Por Álvaro Vargas Llosa
Algo interesante ha sucedido en Cataluña, ejemplificado en la marcha atrás de Carles Puigdemont, Presidente de la Generalitat, que ha suspendido la declaración unilateral de independencia. La lectura general en España es que Puigdemont está jugando con Madrid y que sigue adelante con la independencia pero la suspende para ponerle difícil a Mariano Rajoy interrumpir la autonomía catalana (usando el artículo 155 de la Constitución) y provocar, con su pedido de diálogo, una situación en que sea España y no Cataluña la que aparezca como intransigente.
Todo eso tiene algo de cierto pero creo que hay algo más. Puigdemont quería declarar y aplicar la independencia y las circunstancias lo han obligado a postergarla. La dinámica, que hasta hace pocos días favorecía abrumadoramente a la coalición independentista, ha cambiado. Ya no se trata de un enfrentamiento entre Cataluña y España -David contra Goliat- sino de dos formas de entender el lugar de Cataluña en el mundo. La Cataluña que estaba arrinconada por el independentismo a pesar de ser mayoritaria ahora ha cobrado bríos y les pelea el escenario a los separatistas.
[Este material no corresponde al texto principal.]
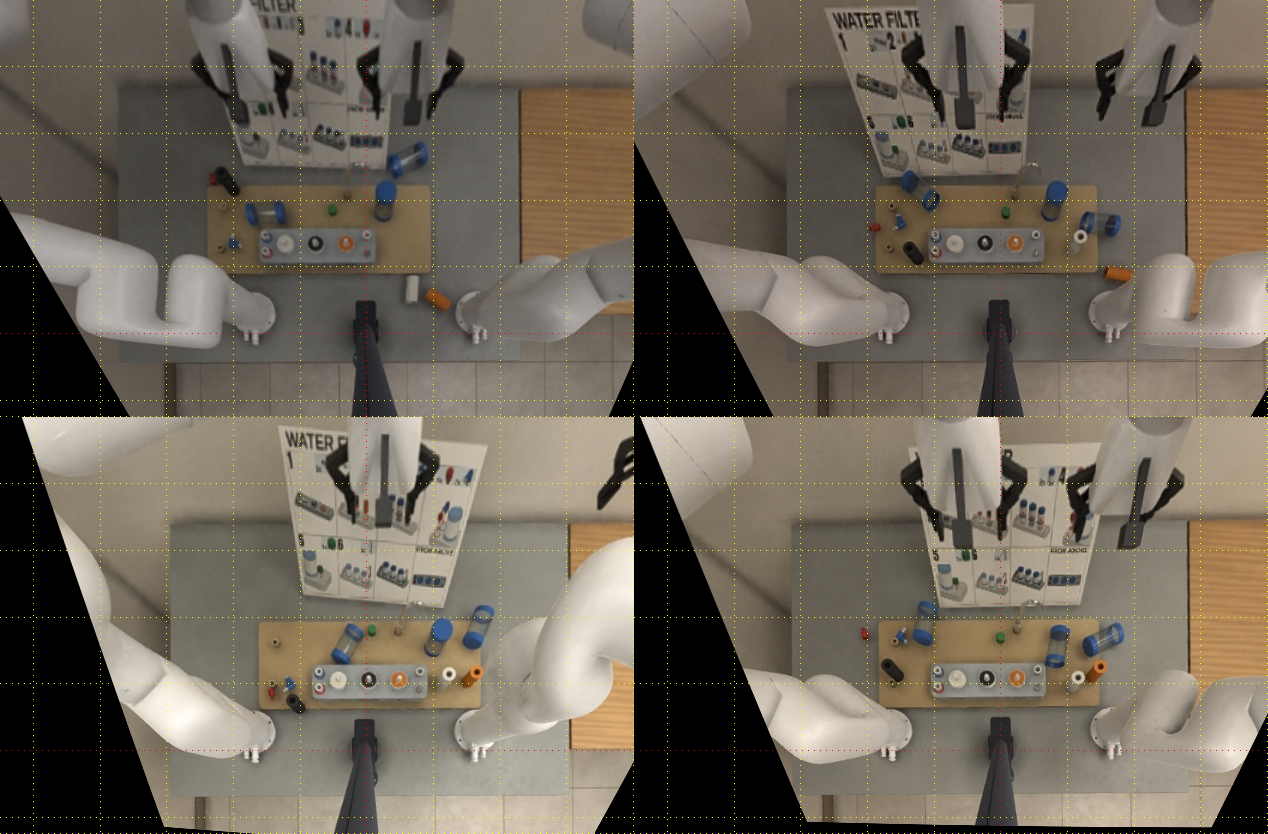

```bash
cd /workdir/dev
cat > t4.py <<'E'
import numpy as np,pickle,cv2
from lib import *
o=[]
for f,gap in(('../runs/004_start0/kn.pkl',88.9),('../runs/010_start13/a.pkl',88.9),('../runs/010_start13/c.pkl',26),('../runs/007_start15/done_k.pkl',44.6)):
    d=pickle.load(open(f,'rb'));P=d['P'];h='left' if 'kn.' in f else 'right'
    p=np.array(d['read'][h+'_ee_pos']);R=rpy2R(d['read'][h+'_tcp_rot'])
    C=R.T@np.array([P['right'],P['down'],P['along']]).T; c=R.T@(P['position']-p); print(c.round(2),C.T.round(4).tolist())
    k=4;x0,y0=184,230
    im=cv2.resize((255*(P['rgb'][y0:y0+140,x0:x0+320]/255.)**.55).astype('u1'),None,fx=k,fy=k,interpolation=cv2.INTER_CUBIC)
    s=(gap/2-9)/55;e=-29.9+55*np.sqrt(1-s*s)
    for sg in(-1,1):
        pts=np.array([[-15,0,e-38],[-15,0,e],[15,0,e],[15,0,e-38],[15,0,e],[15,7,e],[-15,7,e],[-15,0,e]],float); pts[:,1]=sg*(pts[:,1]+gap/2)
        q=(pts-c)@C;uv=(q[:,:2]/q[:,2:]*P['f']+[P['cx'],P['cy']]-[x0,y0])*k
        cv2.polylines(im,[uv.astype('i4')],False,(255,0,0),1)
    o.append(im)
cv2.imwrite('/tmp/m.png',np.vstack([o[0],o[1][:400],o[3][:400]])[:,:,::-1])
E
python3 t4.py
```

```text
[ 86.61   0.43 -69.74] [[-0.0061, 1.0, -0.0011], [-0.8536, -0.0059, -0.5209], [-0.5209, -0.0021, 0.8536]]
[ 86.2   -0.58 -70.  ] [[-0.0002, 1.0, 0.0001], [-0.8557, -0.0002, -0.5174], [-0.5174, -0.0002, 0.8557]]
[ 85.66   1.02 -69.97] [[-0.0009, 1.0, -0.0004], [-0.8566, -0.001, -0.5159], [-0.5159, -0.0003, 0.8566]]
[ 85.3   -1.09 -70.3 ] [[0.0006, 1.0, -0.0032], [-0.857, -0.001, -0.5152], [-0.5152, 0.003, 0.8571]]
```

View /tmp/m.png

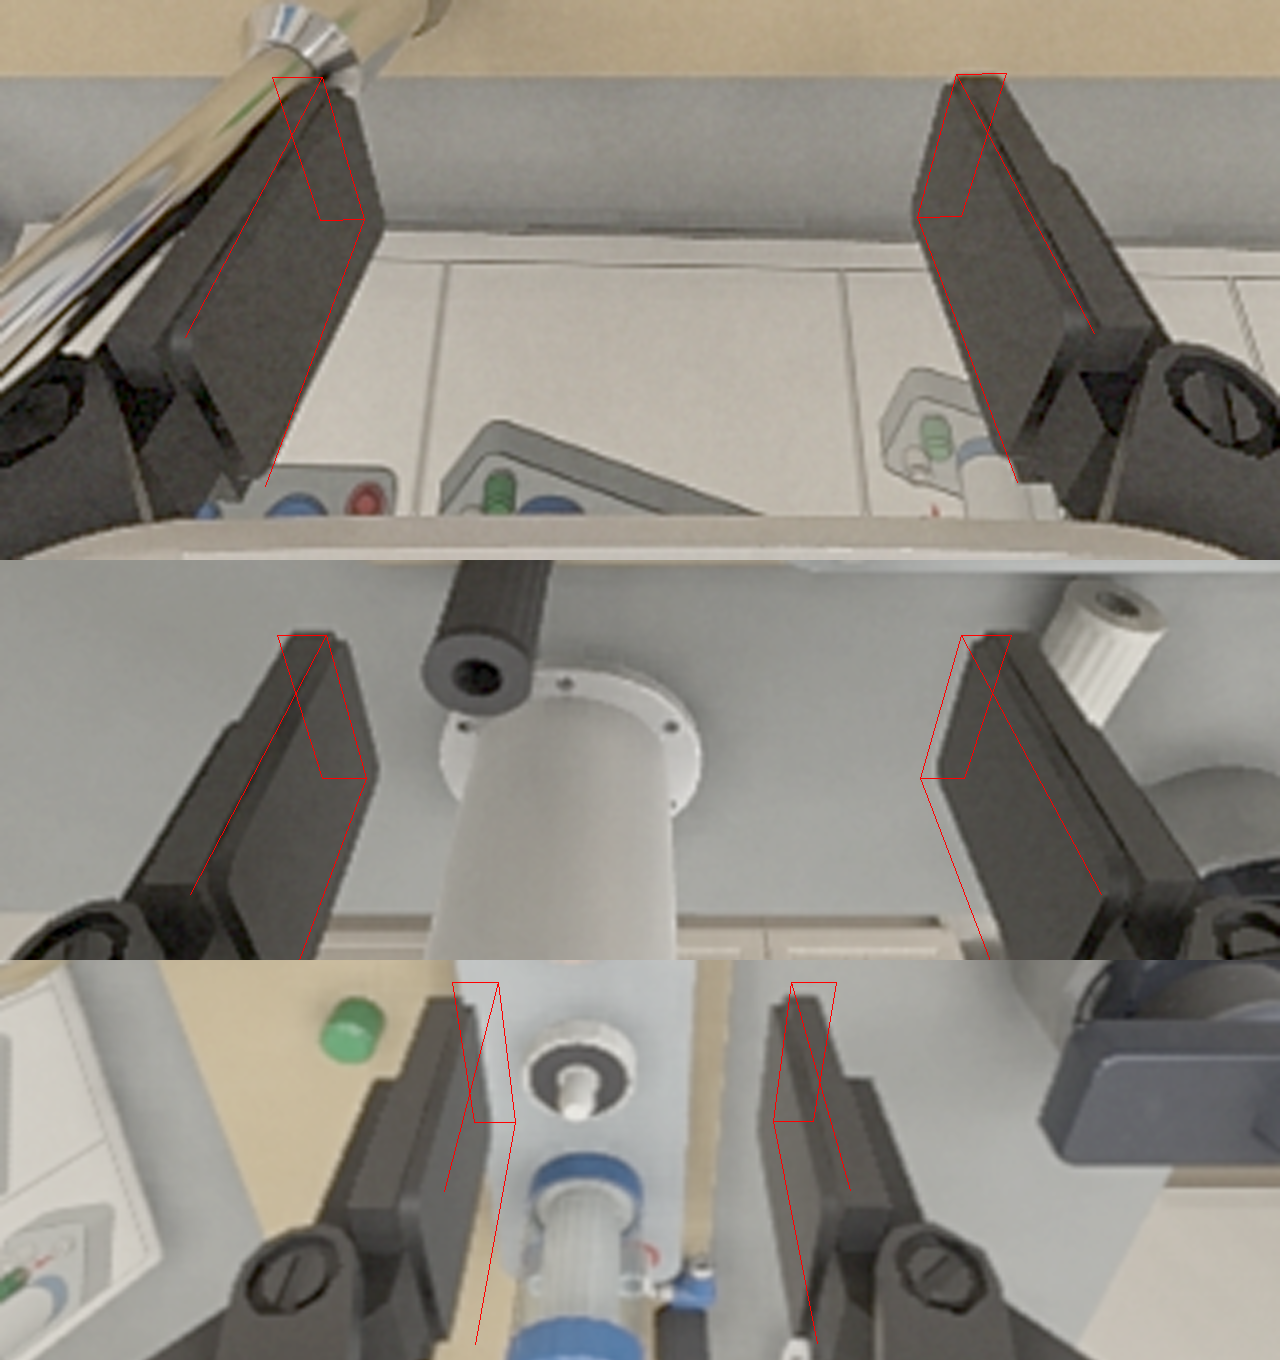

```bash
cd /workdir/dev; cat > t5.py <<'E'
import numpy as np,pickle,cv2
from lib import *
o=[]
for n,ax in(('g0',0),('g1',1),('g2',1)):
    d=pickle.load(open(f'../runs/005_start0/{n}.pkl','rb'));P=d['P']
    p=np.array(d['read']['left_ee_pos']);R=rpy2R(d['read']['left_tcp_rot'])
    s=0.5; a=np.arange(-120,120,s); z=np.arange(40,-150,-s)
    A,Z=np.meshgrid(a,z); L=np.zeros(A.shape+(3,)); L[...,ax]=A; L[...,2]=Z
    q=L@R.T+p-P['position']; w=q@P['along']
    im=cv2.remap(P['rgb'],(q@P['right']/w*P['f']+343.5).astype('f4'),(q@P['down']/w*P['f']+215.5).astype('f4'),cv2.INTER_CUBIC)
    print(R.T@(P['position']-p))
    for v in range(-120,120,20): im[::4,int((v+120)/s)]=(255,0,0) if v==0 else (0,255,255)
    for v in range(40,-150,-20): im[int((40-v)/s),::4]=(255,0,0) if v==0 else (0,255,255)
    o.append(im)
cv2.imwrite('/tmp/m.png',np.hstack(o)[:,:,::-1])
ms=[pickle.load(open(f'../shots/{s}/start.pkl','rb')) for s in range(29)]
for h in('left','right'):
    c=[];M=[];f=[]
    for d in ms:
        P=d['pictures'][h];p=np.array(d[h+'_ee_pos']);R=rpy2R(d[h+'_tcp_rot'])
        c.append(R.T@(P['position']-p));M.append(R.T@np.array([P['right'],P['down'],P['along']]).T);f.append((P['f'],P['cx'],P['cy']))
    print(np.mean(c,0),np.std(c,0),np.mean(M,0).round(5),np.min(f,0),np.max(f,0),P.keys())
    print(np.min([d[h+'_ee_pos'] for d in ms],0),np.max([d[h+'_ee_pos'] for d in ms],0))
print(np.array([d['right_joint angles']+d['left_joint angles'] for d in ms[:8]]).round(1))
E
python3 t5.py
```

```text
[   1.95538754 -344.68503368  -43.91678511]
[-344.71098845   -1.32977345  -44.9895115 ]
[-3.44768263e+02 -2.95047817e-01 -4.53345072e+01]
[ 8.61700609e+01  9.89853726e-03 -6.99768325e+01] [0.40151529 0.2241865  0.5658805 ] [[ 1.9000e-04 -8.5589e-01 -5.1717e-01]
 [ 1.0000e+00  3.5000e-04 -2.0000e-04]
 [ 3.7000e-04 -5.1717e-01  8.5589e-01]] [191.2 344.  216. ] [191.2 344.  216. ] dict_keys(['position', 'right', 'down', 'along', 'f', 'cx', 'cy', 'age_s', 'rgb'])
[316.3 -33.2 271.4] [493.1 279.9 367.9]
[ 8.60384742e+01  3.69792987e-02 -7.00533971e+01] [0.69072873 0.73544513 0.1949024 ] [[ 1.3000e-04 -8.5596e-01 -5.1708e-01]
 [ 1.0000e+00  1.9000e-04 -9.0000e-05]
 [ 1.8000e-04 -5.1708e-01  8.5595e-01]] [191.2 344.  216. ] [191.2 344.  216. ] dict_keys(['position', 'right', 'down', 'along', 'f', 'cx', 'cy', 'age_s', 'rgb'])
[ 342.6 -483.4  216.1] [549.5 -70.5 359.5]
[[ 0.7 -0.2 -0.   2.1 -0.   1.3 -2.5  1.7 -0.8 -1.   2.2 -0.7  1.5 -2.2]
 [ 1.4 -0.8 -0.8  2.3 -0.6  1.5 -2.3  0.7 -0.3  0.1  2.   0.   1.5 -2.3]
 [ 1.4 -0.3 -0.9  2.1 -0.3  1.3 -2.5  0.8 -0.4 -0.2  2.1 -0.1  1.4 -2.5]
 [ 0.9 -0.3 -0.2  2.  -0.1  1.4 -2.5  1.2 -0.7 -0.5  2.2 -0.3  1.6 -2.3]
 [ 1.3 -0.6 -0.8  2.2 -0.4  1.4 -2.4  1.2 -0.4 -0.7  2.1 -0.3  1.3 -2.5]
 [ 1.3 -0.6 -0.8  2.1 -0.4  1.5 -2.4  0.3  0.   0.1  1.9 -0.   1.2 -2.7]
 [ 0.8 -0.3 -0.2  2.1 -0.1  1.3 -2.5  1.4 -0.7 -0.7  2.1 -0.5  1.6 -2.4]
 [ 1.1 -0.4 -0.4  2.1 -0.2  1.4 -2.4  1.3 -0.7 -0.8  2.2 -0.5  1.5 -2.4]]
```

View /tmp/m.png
Eso es lo que ha obligado a Puigdemont a dar un paso atrás.
Ha quedado desbaratado el argumento victimista de los separatistas. Lo esencial del problema fue siempre que muchos catalanes serían víctimas del acto ilegal, del golpe de Estado, que supondría separar a Cataluña de España sin pasar por los procedimientos constitucionales y el consentimiento de los interesados. Pero la imagen que prevalecía en ciertos círculos y prensa internacional, era otra: la de una Cataluña monolíticamente predispuesta a ir por su cuenta y una España fascista imponiendo la unidad a sangre y fuego.
El cambio de dinámica que se ha producido sirve para detener los intentos de Puigdemont y compañía, desde luego, pero no para resolver las cosas a mediano plazo. Se necesitará ponerle imaginación a partir de ahora a la relación con Cataluña y pensar, desde Madrid, en una revisión razonable de los pactos que hicieron posible el sistema autonómico prevaleciente. Sólo así será posible cegar el césped bajo los pies del nacionalismo, reforzando a esos catalanes que no quieren separarse de España pero ansían un mayor control de su destino (o, que aturdidos por la propaganda, creen que Madrid los explota económicamente, algo harto discutible porque en los últimos años, en vista de su enorme deuda, esa región española ha vivido del dinero distribuido por el gobierno central español de un fondo de ayuda a las autonomías).
Para Europa es indispensable que no haya en el futuro una Cataluña derrotada por Madrid. Una cosa es que los independentistas sean (semi)derrotados -por ahora- y otra que se sientan todos los catalanes vencidos. No, de lo que se trata es de que Cataluña sienta que ocupa todo el espacio político y cultural que quiere dentro de una España flexible, más descentralizada aún de lo muy descentralizado que ha sido el sistema imperante. Porque si ese no fuera el sentimiento general, no sólo volverá a golpear con fuerza el independentismo en cualquier momento de crisis: también habría un efecto dominó en otras partes de Europa.
Este es el verdadero significado de las movilizaciones contra los independentistas: buscar una forma que sea conversada, no rupturista ni unilateral como la que proponen, contra la opinión de millones de catalanes, el gobierno de la Generalitat y los partidos radicales (la CUP) y organizaciones civiles (la Asamblea Nacional Catalana y Ómnium Cultural) que han provocado esta crisis empujando a los nacionalistas otrora moderados hacia el abismo. Se necesita, una vez restaurado el orden, negociar cosas sensatas dentro del orden constitucional.